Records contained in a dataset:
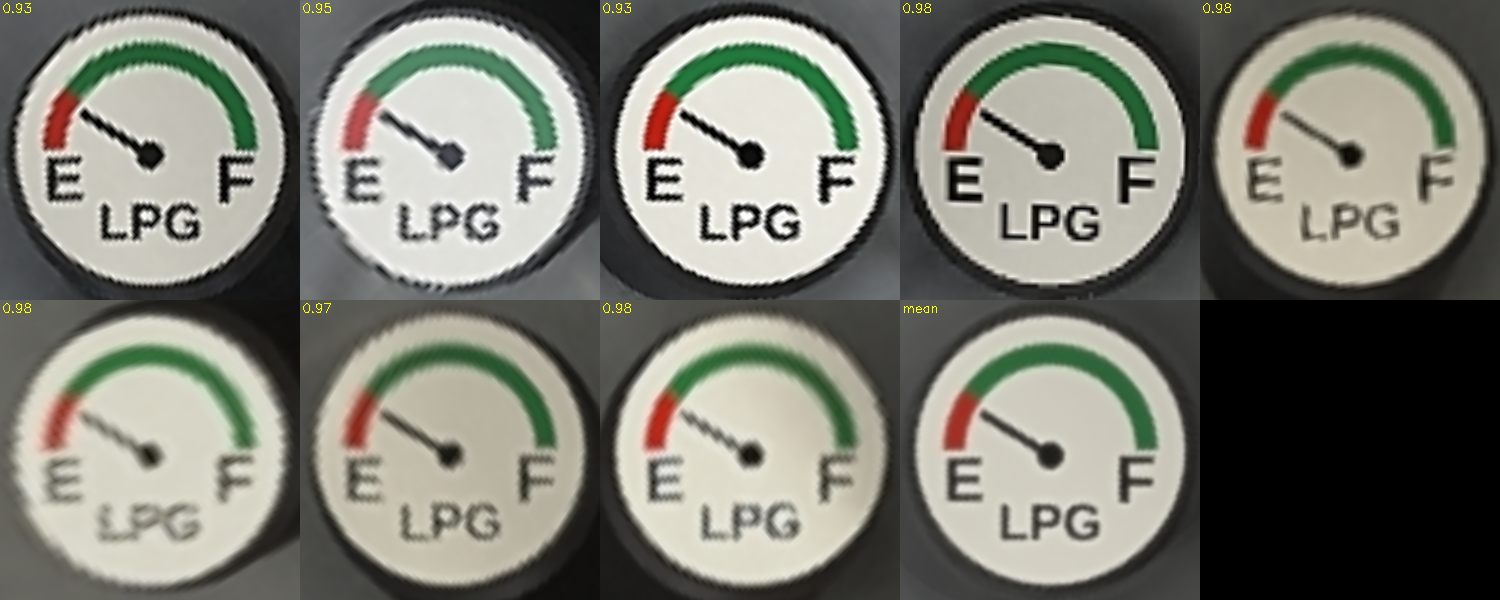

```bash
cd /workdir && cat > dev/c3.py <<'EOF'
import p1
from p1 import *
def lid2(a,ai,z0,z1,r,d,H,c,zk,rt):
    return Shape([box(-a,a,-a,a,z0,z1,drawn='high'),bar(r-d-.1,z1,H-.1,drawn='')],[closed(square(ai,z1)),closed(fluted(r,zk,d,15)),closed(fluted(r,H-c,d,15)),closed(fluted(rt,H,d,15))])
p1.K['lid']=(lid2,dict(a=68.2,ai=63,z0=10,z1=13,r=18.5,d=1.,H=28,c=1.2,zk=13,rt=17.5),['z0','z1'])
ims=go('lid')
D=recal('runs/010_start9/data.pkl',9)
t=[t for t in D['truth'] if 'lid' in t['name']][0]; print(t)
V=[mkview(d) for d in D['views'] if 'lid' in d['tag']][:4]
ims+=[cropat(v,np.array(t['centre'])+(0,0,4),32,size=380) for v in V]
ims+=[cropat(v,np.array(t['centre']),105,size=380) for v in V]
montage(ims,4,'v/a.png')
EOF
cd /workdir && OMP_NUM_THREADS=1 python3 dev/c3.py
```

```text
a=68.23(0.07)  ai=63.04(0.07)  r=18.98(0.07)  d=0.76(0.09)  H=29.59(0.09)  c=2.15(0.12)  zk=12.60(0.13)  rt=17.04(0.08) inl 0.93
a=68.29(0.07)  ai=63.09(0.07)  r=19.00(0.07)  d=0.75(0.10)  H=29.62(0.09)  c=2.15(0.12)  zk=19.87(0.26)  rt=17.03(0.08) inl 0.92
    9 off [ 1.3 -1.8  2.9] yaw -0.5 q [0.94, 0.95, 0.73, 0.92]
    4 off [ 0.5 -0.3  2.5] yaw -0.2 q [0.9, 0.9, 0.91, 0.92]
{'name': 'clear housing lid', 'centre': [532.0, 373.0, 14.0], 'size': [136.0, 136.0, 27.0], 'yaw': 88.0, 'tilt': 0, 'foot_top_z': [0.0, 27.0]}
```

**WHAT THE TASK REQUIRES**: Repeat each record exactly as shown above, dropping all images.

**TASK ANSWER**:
```bash
cd /workdir && cat > dev/c3.py <<'EOF'
import p1
from p1 import *
def lid2(a,ai,z0,z1,r,d,H,c,zk,rt):
    return Shape([box(-a,a,-a,a,z0,z1,drawn='high'),bar(r-d-.1,z1,H-.1,drawn='')],[closed(square(ai,z1)),closed(fluted(r,zk,d,15)),closed(fluted(r,H-c,d,15)),closed(fluted(rt,H,d,15))])
p1.K['lid']=(lid2,dict(a=68.2,ai=63,z0=10,z1=13,r=18.5,d=1.,H=28,c=1.2,zk=13,rt=17.5),['z0','z1'])
ims=go('lid')
D=recal('runs/010_start9/data.pkl',9)
t=[t for t in D['truth'] if 'lid' in t['name']][0]; print(t)
V=[mkview(d) for d in D['views'] if 'lid' in d['tag']][:4]
ims+=[cropat(v,np.array(t['centre'])+(0,0,4),32,size=380) for v in V]
ims+=[cropat(v,np.array(t['centre']),105,size=380) for v in V]
montage(ims,4,'v/a.png')
EOF
cd /workdir && OMP_NUM_THREADS=1 python3 dev/c3.py
```

```text
a=68.23(0.07)  ai=63.04(0.07)  r=18.98(0.07)  d=0.76(0.09)  H=29.59(0.09)  c=2.15(0.12)  zk=12.60(0.13)  rt=17.04(0.08) inl 0.93
a=68.29(0.07)  ai=63.09(0.07)  r=19.00(0.07)  d=0.75(0.10)  H=29.62(0.09)  c=2.15(0.12)  zk=19.87(0.26)  rt=17.03(0.08) inl 0.92
    9 off [ 1.3 -1.8  2.9] yaw -0.5 q [0.94, 0.95, 0.73, 0.92]
    4 off [ 0.5 -0.3  2.5] yaw -0.2 q [0.9, 0.9, 0.91, 0.92]
{'name': 'clear housing lid', 'centre': [532.0, 373.0, 14.0], 'size': [136.0, 136.0, 27.0], 'yaw': 88.0, 'tilt': 0, 'foot_top_z': [0.0, 27.0]}
```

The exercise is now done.